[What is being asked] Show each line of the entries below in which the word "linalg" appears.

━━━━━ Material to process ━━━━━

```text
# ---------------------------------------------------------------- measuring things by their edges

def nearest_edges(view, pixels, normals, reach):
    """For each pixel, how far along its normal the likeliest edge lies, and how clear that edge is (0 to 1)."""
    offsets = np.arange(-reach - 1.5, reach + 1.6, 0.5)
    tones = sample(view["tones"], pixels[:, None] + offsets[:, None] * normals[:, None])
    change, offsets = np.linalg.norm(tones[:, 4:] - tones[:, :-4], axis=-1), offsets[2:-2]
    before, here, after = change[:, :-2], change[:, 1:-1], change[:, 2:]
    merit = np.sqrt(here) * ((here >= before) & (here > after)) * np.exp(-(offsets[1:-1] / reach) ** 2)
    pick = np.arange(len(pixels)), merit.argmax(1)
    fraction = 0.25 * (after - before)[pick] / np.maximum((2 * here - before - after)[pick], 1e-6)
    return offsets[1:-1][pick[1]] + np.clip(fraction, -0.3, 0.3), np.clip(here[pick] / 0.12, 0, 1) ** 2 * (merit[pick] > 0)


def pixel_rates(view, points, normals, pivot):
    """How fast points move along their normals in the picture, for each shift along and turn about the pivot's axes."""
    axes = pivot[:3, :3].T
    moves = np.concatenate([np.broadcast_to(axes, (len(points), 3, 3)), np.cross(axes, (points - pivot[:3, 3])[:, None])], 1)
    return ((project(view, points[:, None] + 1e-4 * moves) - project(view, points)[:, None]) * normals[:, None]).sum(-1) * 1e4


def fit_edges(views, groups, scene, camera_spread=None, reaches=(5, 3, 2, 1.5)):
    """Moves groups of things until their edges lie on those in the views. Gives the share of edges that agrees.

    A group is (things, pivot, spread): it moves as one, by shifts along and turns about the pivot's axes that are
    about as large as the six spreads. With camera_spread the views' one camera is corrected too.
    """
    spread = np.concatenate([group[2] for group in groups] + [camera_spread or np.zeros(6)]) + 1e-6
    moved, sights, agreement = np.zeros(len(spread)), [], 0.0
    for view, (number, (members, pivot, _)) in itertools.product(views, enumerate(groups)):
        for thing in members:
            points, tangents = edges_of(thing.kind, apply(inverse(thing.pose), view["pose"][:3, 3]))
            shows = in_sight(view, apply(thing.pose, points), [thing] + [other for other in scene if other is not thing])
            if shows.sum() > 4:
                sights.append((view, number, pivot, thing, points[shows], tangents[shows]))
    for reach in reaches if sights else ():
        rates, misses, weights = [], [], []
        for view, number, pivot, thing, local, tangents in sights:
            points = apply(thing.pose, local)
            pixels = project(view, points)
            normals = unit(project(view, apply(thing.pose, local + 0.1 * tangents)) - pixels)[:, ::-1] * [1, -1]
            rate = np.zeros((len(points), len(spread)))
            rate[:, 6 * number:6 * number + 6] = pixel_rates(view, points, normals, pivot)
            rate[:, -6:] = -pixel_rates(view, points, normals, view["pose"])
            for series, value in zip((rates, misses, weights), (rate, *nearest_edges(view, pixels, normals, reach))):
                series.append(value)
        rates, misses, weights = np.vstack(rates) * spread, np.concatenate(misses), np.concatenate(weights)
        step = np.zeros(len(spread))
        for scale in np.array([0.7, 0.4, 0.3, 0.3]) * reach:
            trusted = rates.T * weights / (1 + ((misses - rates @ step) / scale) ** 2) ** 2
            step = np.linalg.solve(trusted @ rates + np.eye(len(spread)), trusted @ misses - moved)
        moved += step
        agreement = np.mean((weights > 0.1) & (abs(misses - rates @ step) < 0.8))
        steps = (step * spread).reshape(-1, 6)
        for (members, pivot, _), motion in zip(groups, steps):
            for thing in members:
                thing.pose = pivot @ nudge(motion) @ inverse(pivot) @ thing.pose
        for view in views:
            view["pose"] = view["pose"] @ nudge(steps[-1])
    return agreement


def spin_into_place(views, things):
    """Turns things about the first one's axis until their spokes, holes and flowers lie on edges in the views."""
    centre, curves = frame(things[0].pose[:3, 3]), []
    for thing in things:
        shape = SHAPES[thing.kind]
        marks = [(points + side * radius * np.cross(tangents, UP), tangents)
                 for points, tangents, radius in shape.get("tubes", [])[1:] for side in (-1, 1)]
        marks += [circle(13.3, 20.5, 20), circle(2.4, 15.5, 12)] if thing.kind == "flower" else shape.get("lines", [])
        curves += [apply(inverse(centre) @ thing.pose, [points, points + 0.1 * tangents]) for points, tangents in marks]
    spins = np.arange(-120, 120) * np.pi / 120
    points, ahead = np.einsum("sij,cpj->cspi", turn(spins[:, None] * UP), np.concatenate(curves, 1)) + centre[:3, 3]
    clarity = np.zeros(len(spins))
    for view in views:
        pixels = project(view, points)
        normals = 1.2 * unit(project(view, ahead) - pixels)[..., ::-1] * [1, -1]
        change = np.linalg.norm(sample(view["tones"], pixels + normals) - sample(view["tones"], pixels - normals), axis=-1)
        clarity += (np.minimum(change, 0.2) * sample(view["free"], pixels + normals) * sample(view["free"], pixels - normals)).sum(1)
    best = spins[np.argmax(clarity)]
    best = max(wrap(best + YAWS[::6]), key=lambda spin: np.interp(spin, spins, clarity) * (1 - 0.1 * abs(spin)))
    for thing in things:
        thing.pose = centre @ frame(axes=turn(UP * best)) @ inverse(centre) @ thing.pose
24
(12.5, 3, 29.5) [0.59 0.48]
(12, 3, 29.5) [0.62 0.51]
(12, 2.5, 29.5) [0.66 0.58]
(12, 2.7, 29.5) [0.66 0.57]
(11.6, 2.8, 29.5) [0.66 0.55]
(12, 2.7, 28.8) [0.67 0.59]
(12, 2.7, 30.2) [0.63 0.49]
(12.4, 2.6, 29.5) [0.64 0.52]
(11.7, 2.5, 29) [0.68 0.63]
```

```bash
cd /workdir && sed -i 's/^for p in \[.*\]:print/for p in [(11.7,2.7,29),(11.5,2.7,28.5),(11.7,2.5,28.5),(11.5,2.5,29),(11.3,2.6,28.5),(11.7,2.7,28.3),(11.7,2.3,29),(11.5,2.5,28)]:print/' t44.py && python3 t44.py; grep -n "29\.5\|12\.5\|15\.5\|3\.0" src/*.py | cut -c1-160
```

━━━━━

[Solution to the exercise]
    change, offsets = np.linalg.norm(tones[:, 4:] - tones[:, :-4], axis=-1), offsets[2:-2]
            step = np.linalg.solve(trusted @ rates + np.eye(len(spread)), trusted @ misses - moved)
        change = np.linalg.norm(sample(view["tones"], pixels + normals) - sample(view["tones"], pixels - normals), axis=-1)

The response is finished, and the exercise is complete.